A participação do governador de Minas Gerais, Aécio Neves (PSDB), na campanha de Geraldo Alckmin criou um novo entrave para aproximação entre José Serra (PSDB) e o candidato tucano a prefeito de São Paulo.

Reservadamente, os próprios alckmistas reconhecem que o governador do Estado, dividido entre Gilberto Kassab (DEM), seu vice na prefeitura (de janeiro de 2005 a março de 2006), pode ter encontrado na visita do colega mineiro a Alckmin o pretexto ideal para se manter afastado da disputa.

Segundo tucanos, Serra encarou o convite a Aécio como uma tentativa de constrangimento e reclamou da pressão.
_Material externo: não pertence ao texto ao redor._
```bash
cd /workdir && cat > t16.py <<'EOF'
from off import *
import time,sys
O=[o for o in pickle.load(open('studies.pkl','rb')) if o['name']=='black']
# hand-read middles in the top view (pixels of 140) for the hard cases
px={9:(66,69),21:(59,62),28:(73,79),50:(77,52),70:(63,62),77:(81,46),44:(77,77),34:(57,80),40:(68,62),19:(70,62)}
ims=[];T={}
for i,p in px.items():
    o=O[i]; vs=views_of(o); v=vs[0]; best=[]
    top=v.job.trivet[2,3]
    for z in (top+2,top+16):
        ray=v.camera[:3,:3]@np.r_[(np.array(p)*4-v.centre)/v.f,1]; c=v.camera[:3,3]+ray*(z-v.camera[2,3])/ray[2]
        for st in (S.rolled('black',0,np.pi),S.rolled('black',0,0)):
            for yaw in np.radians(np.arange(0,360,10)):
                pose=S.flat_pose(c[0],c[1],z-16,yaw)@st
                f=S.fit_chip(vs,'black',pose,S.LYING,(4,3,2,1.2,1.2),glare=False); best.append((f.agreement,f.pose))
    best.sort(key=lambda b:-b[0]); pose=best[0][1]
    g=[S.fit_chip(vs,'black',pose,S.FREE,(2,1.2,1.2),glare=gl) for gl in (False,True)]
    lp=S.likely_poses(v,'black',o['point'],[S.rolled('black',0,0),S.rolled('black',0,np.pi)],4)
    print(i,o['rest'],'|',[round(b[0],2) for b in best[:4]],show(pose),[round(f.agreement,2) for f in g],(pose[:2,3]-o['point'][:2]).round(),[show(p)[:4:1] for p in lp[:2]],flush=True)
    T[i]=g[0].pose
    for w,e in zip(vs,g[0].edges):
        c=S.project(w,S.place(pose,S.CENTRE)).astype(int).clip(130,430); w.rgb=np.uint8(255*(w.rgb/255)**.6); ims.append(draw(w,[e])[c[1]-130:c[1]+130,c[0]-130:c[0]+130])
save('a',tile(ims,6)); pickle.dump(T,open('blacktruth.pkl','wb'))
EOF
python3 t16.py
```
Em conversas com secretários ligados a Alckmin, avisou: "Não funciono sob pressão".

Um dos colaboradores da campanha de Alckmin, o secretário de Transportes, Mauro Arce, afirmou que "do ponto de vista prático, a visita [de Aécio] não acrescenta muito".

Para aliados de Serra, a convocação de Aécio não só serviu de munição a Marta como também alimentou o argumento de kassabistas, segundo os quais Alckmin será um cabo eleitoral do governador de Minas.

Embora avalie como remota a chance de reeleição de Kassab, Serra tem resistido à pressão para que grave um depoimento em favor de Alckmin ainda no primeiro turno.

Sua idéia seria gravar só depois de cristalizada uma polarização entre Marta Suplicy (PT) e Alckmin, de preferência no segundo turno.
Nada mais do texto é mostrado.